Turnbull told the courtroom he was convinced that Chance took his rehab seriously. “I certainly don’t believe he poses a threat to the community,” the judge said. “If anything, he poses a danger to himself.”
After the hearing, Chance, dressed in a blue blazer and khaki slacks, fought tears and declined to comment.
As part of his probation, Chance will perform as yet unspecified community service in Harford County and continue in the recovery program.
When Bob Chance was first charged, a couple stories about him mentioned the “Bigfooter” part of his bio, and then most focused on the “Santa Bob” aspect of his personality.
It’s worth noting that the first paper that initially reported on Chance’s arrest and blared “Bigfoot Hunter” on its front page – The Baltimore Examiner – ceased operations on February 15, 2009.
Thanks to fuzzy and goodman.
About Loren Coleman
Loren Coleman is one of the world’s leading cryptozoologists, some say “the” leading living cryptozoologist. Certainly, he is acknowledged as the current living American researcher and writer who has most popularized cryptozoology in the late 20th and early 21st centuries.

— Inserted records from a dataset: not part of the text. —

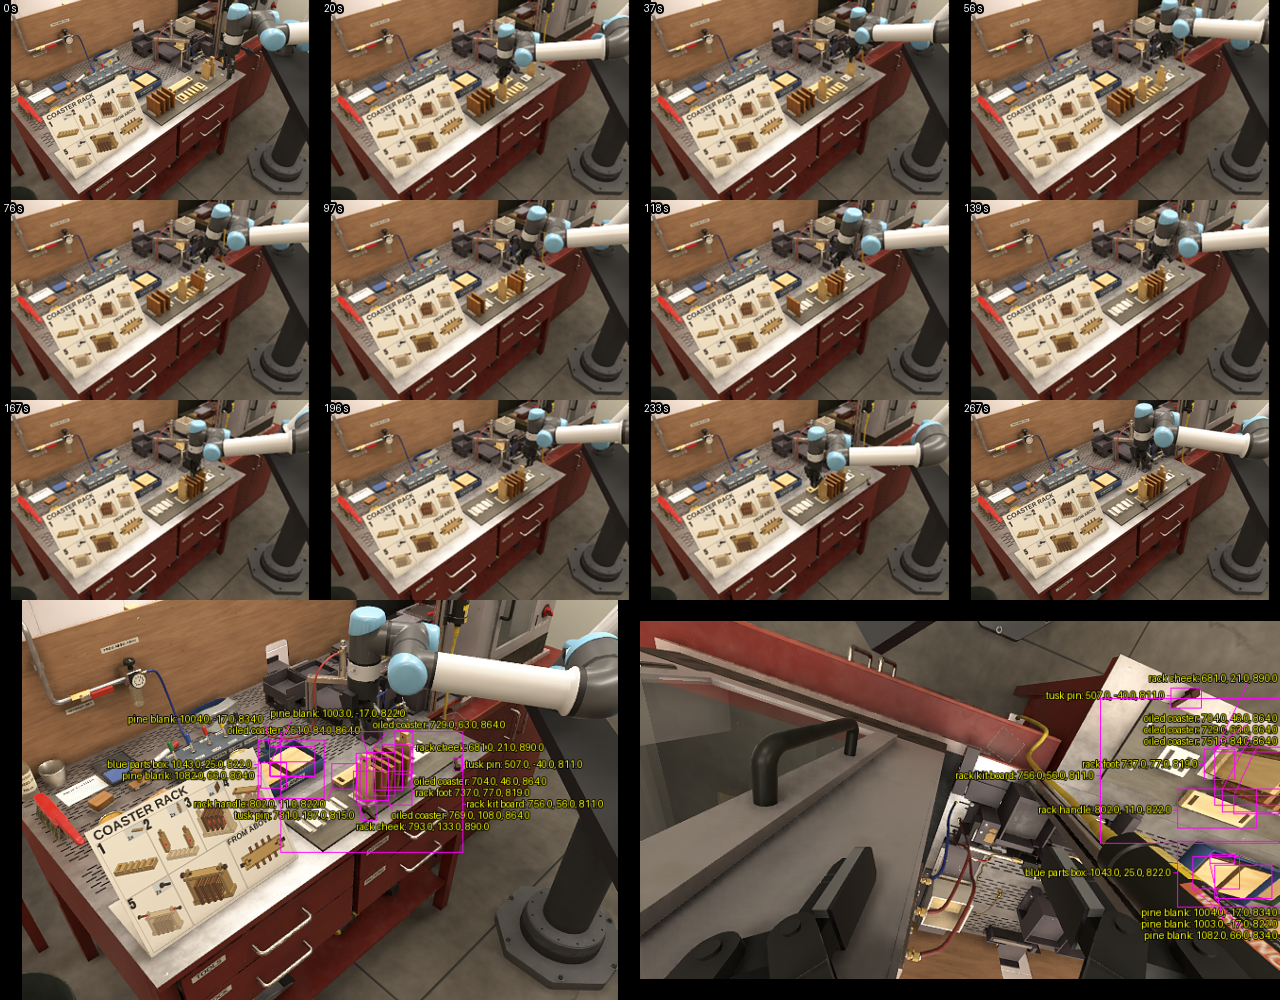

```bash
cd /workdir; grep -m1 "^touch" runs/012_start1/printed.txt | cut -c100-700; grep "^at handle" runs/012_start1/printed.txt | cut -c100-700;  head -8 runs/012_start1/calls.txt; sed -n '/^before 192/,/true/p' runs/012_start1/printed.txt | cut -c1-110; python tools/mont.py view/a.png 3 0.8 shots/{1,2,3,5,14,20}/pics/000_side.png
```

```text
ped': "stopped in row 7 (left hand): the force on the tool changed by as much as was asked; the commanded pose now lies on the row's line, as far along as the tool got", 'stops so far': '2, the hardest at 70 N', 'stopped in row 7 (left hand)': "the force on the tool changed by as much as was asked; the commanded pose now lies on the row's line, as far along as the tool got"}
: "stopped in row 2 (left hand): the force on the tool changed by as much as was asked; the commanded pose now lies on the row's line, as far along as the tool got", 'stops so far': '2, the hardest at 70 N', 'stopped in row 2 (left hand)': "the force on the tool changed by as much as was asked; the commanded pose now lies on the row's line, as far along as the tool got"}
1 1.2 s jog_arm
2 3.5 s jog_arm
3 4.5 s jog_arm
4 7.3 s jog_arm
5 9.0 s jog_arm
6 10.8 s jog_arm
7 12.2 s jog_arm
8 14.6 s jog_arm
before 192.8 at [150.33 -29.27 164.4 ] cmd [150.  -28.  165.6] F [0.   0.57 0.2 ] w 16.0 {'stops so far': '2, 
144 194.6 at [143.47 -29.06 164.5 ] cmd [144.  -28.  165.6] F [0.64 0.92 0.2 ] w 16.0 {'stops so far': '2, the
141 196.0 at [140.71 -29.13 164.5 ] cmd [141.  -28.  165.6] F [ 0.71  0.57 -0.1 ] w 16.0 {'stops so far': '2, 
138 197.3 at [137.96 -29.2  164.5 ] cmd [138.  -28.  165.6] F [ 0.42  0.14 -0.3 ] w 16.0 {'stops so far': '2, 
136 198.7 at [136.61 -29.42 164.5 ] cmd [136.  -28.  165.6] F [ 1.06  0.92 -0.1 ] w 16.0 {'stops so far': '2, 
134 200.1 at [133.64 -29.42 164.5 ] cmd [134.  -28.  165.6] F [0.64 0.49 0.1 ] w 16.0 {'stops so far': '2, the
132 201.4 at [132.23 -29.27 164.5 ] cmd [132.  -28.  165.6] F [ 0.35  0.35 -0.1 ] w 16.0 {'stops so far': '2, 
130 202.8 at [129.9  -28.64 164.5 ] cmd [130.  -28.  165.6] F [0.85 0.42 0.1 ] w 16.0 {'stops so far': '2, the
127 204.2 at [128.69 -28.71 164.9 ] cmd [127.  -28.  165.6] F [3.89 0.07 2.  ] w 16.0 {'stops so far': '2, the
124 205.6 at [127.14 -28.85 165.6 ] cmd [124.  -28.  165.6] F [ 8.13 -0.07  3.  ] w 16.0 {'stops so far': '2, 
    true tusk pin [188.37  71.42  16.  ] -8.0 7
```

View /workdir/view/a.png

Starting his fieldwork and investigations in 1960, after traveling and trekking extensively in pursuit of cryptozoological mysteries, Coleman began writing to share his experiences in 1969. An honorary member of Ivan T. Sanderson’s Society for the Investigation of the Unexplained in the 1970s, Coleman has been bestowed with similar honorary memberships of the North Idaho College Cryptozoology Club in 1983, and in subsequent years, that of the British Columbia Scientific Cryptozoology Club, CryptoSafari International, and other international organizations. He was also a Life Member and Benefactor of the International Society of Cryptozoology (now-defunct).
Loren Coleman’s daily blog, as a member of the Cryptomundo Team, served as an ongoing avenue of communication for the ever-growing body of cryptozoo news from 2005 through 2013. He returned as an infrequent contributor beginning Halloween week of 2015.
Coleman is the founder in 2003, and current director of the International Cryptozoology Museum in Portland, Maine.
Damn shame that the case was ever even brought to trial, if the only evidence of ‘criminal activity’ was the marijuana and mushrooms found at his home. Now the court has been tied up for months determining a sentence and this eminently harmless man is out $35,000 that I suspect he can hardly spare and branded a criminal for the rest of his life.
RANGER BOB from ROMPER ROOM, folks.
If marijuana had been legalized (and taxed) 40 years ago, the world today would be a better place.
It’s ridiculous to jail people for growing marijuana while subsidizing other people to grow tobacco. But that is exactly what our country did for decades. Now we’re paying people not to grow tobacco. But we’re not fining and jailing them if they do grow it.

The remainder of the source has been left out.